Partners for Urban Knowledge, Action and Research

Arts Research and Documentation
2003-2004

Grant Period: Over two years

PUKAR is an innovative and experimental initiative that aims to contribute to a global debate about urbanisation and globalisation.

Principal Investigator: Abhay Sardesai

This project involves the documentation of literary and cultural activity in the different languages spoken in Mumbai, both in order to create an archive of the city’s literary history as well as to facilitate translation between these languages.

PUKAR sees the project as rooted in and deriving relevance from a particular understanding of cosmopolitanism. They would like the project to underline the cosmopolitanism inherent in non-English literary practices and in the interaction between them. By emphasising an understanding of the cosmopolitan as that which involves an active collaboration between multiple cultural practices rather than the erasure of existing cultural markers, they are also attempting a re-examination of the very idea of cosmopolitanism and urban culture.

This particular project – concerning what they call Mumbai’s cosmopolitan archive – has grown out of a larger ongoing project called ‘Writing Across the City’. The latter project is more generally concerned with the various ‘cultures of writing’ in Mumbai – both literary and extra-literary – across different languages, forms and genres. The purpose of this project is to examine how writing contributes to the construction of a public sphere, by locating writers and writing within an urban setting.

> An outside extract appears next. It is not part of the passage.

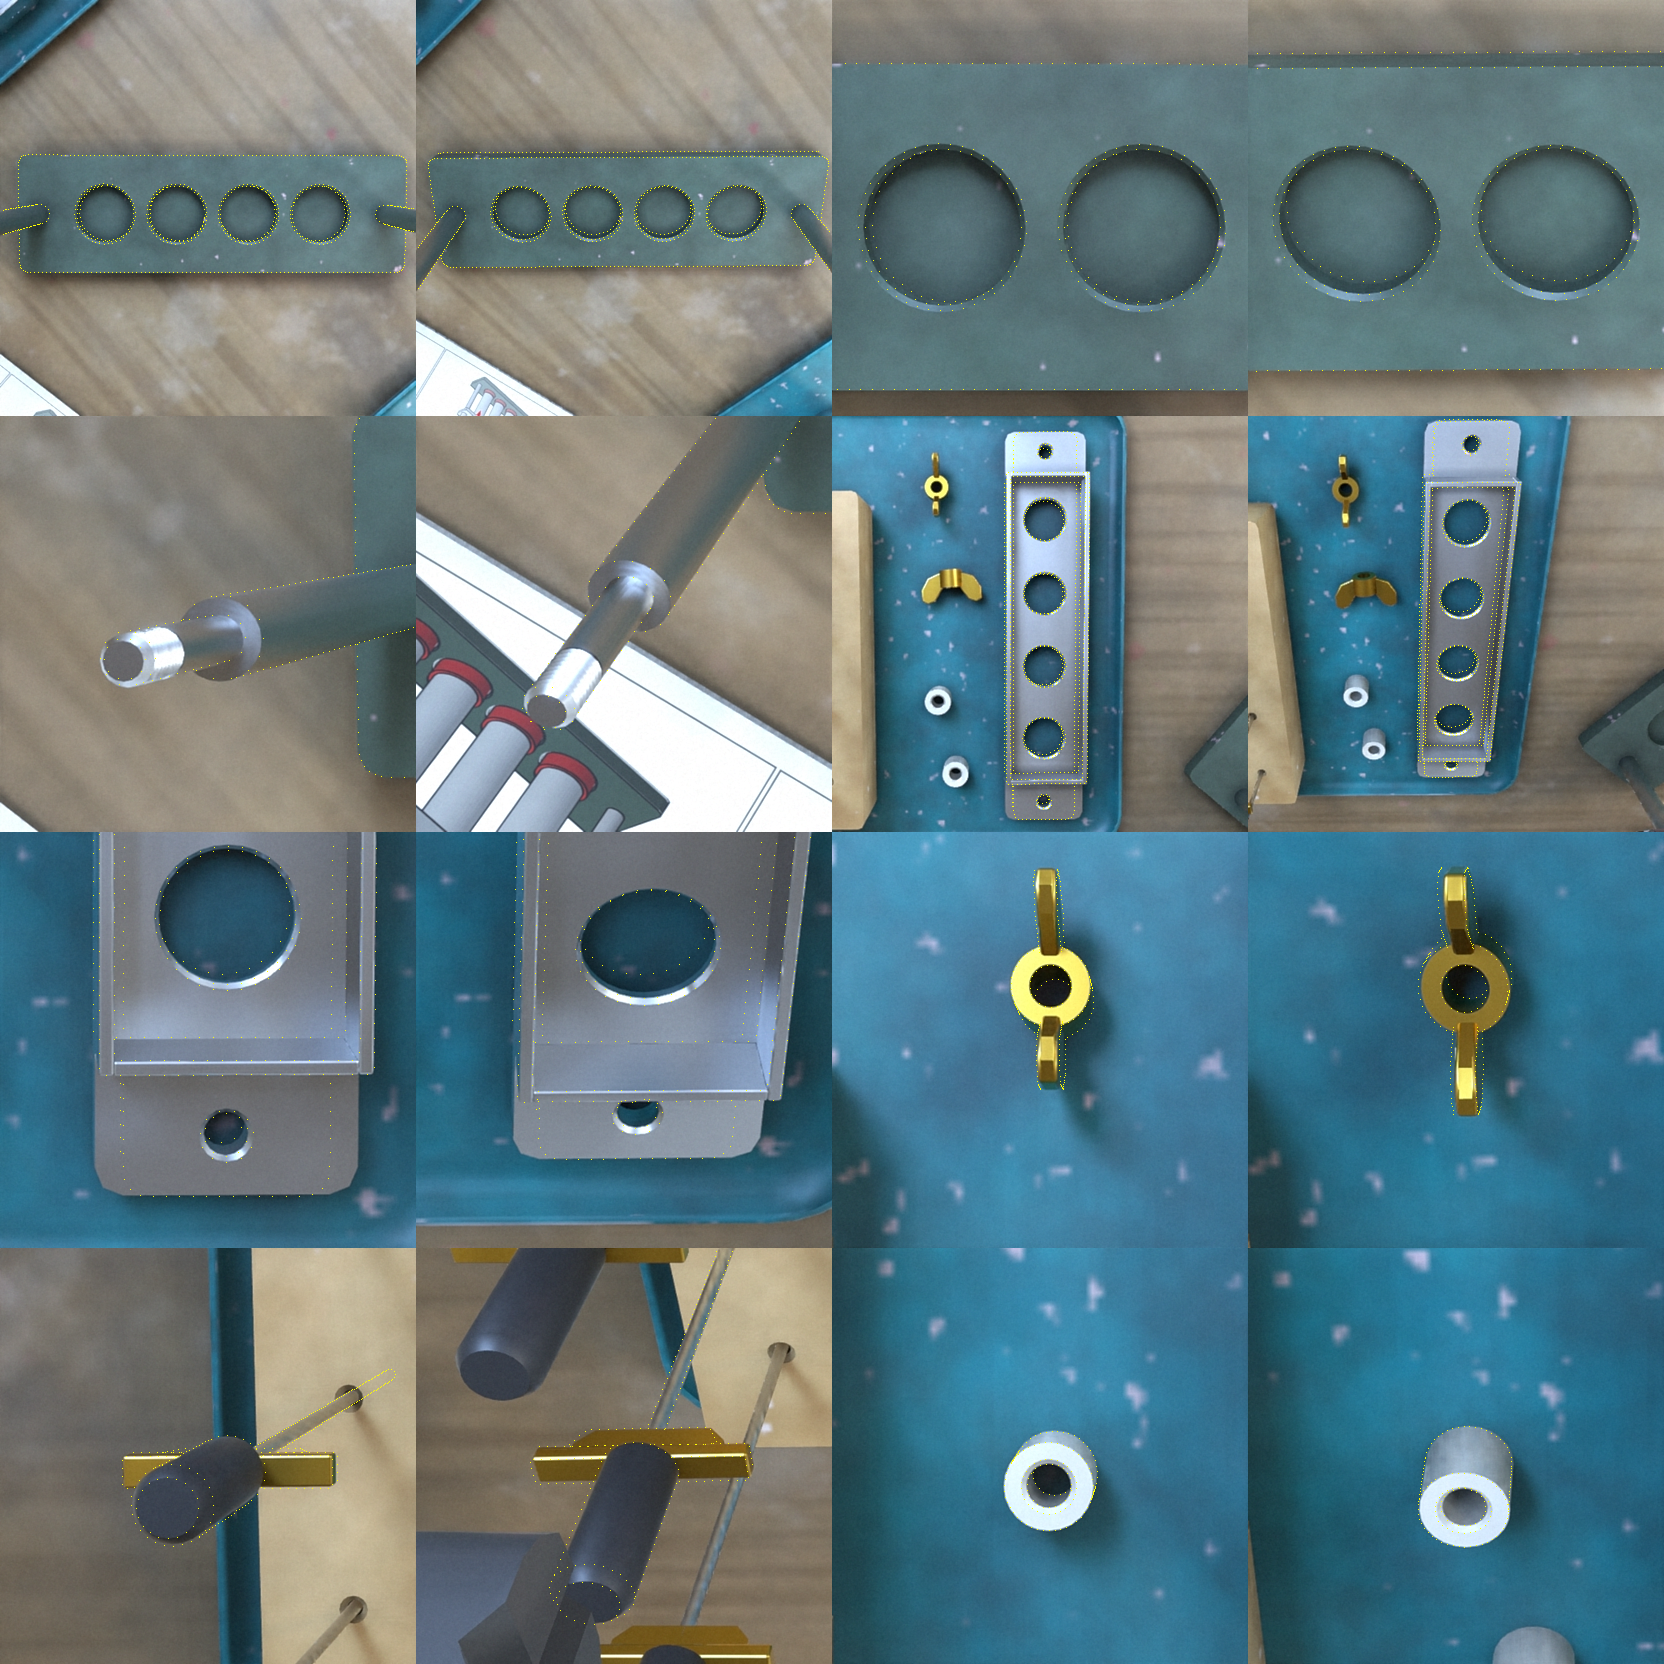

This project is focused more specifically on the documentation of poetry, plays, fiction and theatre in nine languages – Marathi, Gujarati, Hindi, English, Konkani, Telugu, Kannada, Urdu and Sindhi. The documentation will include information about individuals who write in these languages, literary societies, theatre groups and publishers; The grant will also enable the documentation of texts in these languages, and the compilation of material for the archive both language-wise and that which can be organised around themes relevant to cosmopolitanism.

PUKAR has so far set up a Translation Laboratory for Marathi. The purpose of such a Laboratory, which they eventually wish to set up for the other languages identified, is to institute a series of translation exercises, the results of which PUKAR itself would publish; they see this project, insofar as it enables the creation of a database, as a springboard for the setting up of these multilingual translation laboratories.

At the same time, the organisation feels that acts of translation are vital to the documentation project itself. They describe the project as a documentation exercise that is at the same time a theoretical argument about the nature of cosmopolitanism in the city. This component is vital to the project’s political significance and the statement it wishes to make about the value of an alternative cosmopolitan narrative.